Development of a Hydrogen Fuel Cell Stack for Application in the Primary Propulsion System for Airplane Operations

The project "H2Sky" is developing a hydrogen fuel cell stack that will eventually enable the primary propulsion system of passenger aircraft to use hydrogen. The Fraunhofer ISE is developing particularly high-performance membrane-electrode assemblies (MEAs) and transferring them from the laboratory scale to full size. The focus is on materials that work efficiently and durable at temperatures above 90 °C and low humidity. This project lays a foundational basis for climate-friendly aviation propulsion and a later series production.

Initial Situation

Aviation must significantly increase its contribution to reducing global greenhouse gas emissions. Battery-powered concepts are limited in range and weight, while current PEM fuel cells are mainly designed for automotive conditions: moderate temperature, humidity, and with lower lifespan requirements.

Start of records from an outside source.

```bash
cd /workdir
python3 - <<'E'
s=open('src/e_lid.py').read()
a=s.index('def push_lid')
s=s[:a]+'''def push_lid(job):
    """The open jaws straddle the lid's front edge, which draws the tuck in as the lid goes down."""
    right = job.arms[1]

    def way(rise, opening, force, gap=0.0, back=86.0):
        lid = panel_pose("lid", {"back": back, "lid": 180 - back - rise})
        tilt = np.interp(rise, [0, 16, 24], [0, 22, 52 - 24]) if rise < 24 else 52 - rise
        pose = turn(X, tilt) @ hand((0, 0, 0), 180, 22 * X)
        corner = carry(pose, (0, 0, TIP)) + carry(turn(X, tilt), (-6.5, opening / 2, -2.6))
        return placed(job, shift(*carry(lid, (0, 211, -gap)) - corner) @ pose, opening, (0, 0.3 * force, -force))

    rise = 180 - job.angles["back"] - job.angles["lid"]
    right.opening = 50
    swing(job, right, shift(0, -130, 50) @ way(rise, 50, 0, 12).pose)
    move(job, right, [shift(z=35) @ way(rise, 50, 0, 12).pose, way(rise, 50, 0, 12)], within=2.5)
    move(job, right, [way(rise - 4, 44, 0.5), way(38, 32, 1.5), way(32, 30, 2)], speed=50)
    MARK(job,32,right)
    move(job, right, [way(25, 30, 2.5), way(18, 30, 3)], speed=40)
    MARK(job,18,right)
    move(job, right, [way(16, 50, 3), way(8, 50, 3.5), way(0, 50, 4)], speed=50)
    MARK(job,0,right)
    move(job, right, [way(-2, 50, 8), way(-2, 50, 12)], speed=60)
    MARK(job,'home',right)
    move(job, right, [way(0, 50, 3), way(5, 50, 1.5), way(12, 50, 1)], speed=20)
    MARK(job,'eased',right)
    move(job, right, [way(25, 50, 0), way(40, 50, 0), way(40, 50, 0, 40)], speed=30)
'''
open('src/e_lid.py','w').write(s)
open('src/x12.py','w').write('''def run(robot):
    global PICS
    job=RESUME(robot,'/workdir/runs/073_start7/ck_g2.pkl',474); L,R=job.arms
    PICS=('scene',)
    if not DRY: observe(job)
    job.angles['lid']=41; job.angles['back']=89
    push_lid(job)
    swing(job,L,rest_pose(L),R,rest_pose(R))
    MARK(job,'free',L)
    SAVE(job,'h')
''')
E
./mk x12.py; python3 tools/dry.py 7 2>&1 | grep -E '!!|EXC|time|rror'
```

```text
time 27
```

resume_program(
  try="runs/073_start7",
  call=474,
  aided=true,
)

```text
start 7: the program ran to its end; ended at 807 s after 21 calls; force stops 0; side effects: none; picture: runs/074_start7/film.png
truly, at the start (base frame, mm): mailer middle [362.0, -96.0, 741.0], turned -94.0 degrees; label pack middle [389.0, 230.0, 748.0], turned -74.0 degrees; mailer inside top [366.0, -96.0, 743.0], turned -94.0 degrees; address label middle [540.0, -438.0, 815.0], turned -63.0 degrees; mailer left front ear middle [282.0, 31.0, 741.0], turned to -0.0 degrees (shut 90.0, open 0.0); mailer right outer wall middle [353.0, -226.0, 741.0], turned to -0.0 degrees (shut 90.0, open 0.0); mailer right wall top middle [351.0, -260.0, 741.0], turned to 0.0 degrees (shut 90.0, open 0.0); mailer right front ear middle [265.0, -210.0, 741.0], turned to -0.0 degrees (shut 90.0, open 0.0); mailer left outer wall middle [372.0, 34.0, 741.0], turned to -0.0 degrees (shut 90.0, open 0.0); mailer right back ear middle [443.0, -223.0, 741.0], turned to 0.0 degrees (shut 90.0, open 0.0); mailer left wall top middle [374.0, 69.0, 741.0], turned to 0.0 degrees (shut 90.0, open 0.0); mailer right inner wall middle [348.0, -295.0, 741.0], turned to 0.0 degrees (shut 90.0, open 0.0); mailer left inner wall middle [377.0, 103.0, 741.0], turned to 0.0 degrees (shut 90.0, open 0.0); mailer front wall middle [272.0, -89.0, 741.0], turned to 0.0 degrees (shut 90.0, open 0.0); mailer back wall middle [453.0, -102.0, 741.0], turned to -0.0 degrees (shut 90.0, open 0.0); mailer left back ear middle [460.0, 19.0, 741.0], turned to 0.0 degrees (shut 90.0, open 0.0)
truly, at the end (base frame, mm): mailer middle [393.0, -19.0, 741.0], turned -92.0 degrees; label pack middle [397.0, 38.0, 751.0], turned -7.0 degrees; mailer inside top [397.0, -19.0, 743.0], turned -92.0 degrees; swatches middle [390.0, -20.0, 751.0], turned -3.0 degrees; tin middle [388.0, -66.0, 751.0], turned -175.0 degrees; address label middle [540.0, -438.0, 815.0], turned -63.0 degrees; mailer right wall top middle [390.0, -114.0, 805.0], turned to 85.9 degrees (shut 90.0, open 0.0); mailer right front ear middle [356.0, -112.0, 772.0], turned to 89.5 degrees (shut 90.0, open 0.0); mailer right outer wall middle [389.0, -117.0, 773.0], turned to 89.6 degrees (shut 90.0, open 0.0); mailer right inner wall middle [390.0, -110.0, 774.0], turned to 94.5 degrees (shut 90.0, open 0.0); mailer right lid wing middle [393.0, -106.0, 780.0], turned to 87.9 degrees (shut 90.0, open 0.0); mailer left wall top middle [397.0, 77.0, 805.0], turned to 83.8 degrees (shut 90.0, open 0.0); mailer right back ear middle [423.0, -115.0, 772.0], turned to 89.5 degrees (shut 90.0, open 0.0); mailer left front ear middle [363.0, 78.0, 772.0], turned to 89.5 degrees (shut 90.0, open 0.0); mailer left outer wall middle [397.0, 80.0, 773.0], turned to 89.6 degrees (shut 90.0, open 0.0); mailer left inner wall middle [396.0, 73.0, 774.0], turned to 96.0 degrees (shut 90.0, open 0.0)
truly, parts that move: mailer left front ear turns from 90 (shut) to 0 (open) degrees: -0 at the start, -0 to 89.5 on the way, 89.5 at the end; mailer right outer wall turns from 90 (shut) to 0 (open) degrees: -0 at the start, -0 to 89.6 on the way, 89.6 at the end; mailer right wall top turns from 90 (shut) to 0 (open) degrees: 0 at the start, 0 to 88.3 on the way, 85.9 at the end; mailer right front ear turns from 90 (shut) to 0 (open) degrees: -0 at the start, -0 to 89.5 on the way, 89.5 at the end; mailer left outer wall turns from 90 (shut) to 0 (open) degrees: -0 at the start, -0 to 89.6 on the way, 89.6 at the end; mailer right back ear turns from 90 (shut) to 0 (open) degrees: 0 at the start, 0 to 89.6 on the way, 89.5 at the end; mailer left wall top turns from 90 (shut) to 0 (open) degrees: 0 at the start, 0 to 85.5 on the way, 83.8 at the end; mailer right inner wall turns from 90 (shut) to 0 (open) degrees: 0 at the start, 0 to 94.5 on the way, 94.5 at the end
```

Under typical airplane conditions at operating temperatures ≥ 95 °C, low humidity, and high mechanical loads, established membrane-electrode assemblies experience significant performance losses and do not meet the required gravimetric energy density nor the lifespan of over 25,000 hours.

Objective

H2Sky aims to develop a hydrogen fuel cell stack for the primary propulsion system of passenger aircraft with a power weight of around 4 kW/kg, high efficiency, and more than 25,000 hours of operation at cell temperatures above 95 °C. The Fraunhofer ISE is optimizing the performance-determining component, the membrane-electrode assembly: the catalyst and ionomer systems are optimized for high temperatures and low humidity, and the potential of through-plane directionally graded catalyst layers is investigated. In this context, performance and degradation protocols for the developed cells under realistic operating conditions are developed.

Approach

In the H2Sky project, the Fraunhofer ISE developed membrane-electrode assemblies specifically designed for operation under aviation conditions and scaled them from the laboratory to full-size. Catalyst and ionomer systems were systematically varied, solvents, drying, and decal transfer optimized, and through-plane gradients in the catalyst layer were investigated. These were validated with performance curves that reference stack inlet, middle, and outlet conditions. At the same time, scalable production concepts for these optimized MEAs in full size were developed. New individual cell and stack testbenches, measurement setups for parallel characterization of up to four cells were developed and put into operation, as well as extended in-situ characterization methods implemented.

Results

The Fraunhofer ISE has developed catalyst layers and MEAs that enable higher performances under aviation-typical conditions. Comprehensive studies on the optimal ionomer content for various catalyst systems, solvents, drying parameters, and decal transfer provided a detailed data basis for optimizing the catalyst layer under conditions from the stack inlet to the outlet. An optimized cathode catalyst layer with 0.35 mg _Ptcm^-2 achieves voltages at 95 °C and reduced humidity that are on the level of a commercial reference with a higher platinum loading and thus offers further potential for performance improvement. Additionally, a new high-temperature individual cell test bench up to 110 °C, a 20-kW stack test stand, and parallel setups for four cells were developed and put into operation.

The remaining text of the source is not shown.